The wars in Afghanistan and Iraq that followed 9/11 resulted in a further increase in radicalisation throughout the Muslim and Arab world, and the concomitant emergence of Islamophobia at home, with terrorist attacks such as 7/7 producing a wave of revulsion by many non-Muslims towards Islam and its adherents. This has been aided by governments across Europe, which seeking to distract from the causal link between waging war against Arab and Muslim countries overseas and terrorist attacks at home, have instead pointed to an inherent tendency towards radicalism within Islam, drawing the conclusion that the regressive impulses within the religion and its culture are incompatible with western civilisation and ergo rendering multiculturalism a failed concept.

It is not. What has failed is not the concept of multiculturalism but a body politic that has sought electoral advantage in fanning the flames of fear and suspicion towards Muslims and immigrants, pandering to a right wing populist press that views its role as the gatekeeper of ‘British values’, a concept that carries with it a strong undercurrent of racism and which has succeeded in drawing an association between Islam and terrorism.

Scandinavian countries, with their strong traditions of social democracy and social cohesion, have experienced a sharp rise in anti immigrant sentiment and political support for Islamophobic far right parties over the past decade.

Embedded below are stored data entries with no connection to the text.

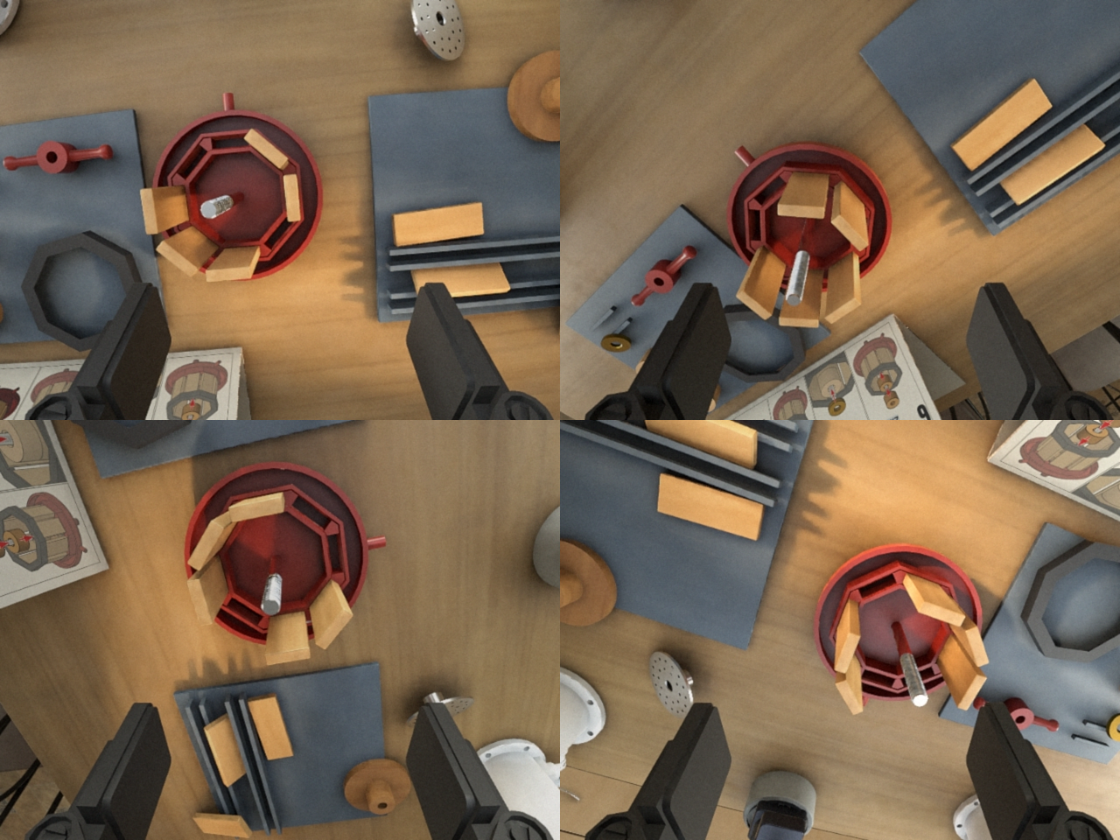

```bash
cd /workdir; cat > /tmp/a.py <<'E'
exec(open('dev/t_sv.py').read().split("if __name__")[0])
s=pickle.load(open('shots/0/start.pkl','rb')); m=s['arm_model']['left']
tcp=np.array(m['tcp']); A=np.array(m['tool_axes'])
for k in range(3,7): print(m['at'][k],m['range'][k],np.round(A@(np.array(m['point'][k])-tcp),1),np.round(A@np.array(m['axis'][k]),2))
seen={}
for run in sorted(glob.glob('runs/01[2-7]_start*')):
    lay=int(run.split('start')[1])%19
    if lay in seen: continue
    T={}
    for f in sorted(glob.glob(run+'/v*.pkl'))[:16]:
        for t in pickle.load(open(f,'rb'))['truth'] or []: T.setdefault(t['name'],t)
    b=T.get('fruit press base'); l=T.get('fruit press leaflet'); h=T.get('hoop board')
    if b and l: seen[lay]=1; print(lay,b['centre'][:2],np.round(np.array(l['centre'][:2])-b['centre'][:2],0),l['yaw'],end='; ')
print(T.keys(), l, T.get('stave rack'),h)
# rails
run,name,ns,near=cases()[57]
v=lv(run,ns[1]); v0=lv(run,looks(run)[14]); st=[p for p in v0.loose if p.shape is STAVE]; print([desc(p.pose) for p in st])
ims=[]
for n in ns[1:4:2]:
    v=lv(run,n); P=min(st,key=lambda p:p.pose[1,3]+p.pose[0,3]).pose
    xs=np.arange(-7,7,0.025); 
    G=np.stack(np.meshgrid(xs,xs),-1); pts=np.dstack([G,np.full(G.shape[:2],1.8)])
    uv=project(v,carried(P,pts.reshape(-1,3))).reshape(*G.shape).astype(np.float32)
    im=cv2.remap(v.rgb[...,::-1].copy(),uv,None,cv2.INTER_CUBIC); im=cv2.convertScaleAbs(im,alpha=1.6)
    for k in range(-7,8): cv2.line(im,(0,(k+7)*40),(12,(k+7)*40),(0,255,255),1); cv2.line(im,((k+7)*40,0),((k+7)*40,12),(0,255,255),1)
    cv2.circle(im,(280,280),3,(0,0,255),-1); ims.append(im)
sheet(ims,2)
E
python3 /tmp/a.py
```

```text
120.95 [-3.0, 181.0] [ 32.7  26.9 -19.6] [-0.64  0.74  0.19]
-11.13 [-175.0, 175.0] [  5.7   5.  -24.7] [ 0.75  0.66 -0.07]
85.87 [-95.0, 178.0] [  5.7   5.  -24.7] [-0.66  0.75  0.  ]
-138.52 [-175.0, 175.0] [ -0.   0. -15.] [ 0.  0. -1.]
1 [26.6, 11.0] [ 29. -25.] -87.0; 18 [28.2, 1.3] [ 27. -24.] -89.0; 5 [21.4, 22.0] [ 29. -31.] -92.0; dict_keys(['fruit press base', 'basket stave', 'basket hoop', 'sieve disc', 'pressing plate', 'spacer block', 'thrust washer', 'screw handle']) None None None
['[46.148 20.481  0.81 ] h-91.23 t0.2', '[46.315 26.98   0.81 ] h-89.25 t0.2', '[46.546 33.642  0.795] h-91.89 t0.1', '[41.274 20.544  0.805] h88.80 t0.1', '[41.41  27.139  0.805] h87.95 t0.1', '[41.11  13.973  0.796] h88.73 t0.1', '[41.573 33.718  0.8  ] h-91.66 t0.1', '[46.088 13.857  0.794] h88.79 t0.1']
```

Norway’s Progress Party, of which Breivik is a former member, won more than one-fifth of the national vote in the latest parliamentary election, in 2009. Last year, the Swedish Democrats became the first far right party to enter the Swedish parliament when it captured nearly 6% of the vote despite the furore that erupted when local candidate Marie-Louise Enderleit posted a comment on Facebook that migrants should be shot in the head, put in a bag and sent back to their home countries. Denmark’s Folkparty, which recently ran an anti-immigrant campaign under the slogan “Give us Denmark back,” secured 14% of the vote in a 2007 election and has since been an influential coalition partner in government. And the True Finns became the third largest party represented in the Finnish Parliament after winning 19% of the vote in elections in April.

There is no doubt that the absorption of immigrants across Scandinavia has posed a problem in a part of the world that had long been able to protect its citizens from the vicissitudes of the global economy due to the size of their respective states’ economic footprint. But with the recent phenomenon that has seen both mainstream left and right wing political currents moving to contest the centre ground across Europe – in the UK exemplified by the convergence of New Labour and Conservative policies around welfare reform, crime, and the economy – space has opened up on the far right and left, with the far right proving more successful in filling the resulting vacuum.

Multiculturalism is the only progressive adaptation to the transformation of western societies by the process of mass immigration that began after the Second World War. But as has been shown with the rise of the far right, the concept is prisoner to the consequences of the West’s continued determination to maintain a balance of power globally which reinforces the view of the peoples of the developing world as belonging to lower civilisations and cultures than our own.

Whenever the mainstream political discourse begins from the standpoint that immigration, asylum seekers and Islam constitute a threat to society, the far right gains traction. Multiculturalism, the concept that all cultures should and can exist in equality and harmony, has come under attack by those who support the wars waged throughout the developing world to maintain a global status quo that is as barbaric as it is unjust.

The onset of the Arab Spring throughout a region of the world where the masses had been politically infantilised for so long with the connivance of the West offers hope that the baneful influence of imperialism and colonialism in the region can and will be weakened at long last.

Meanwhile, back at home, Melanie Phillips and her ilk have much to answer for.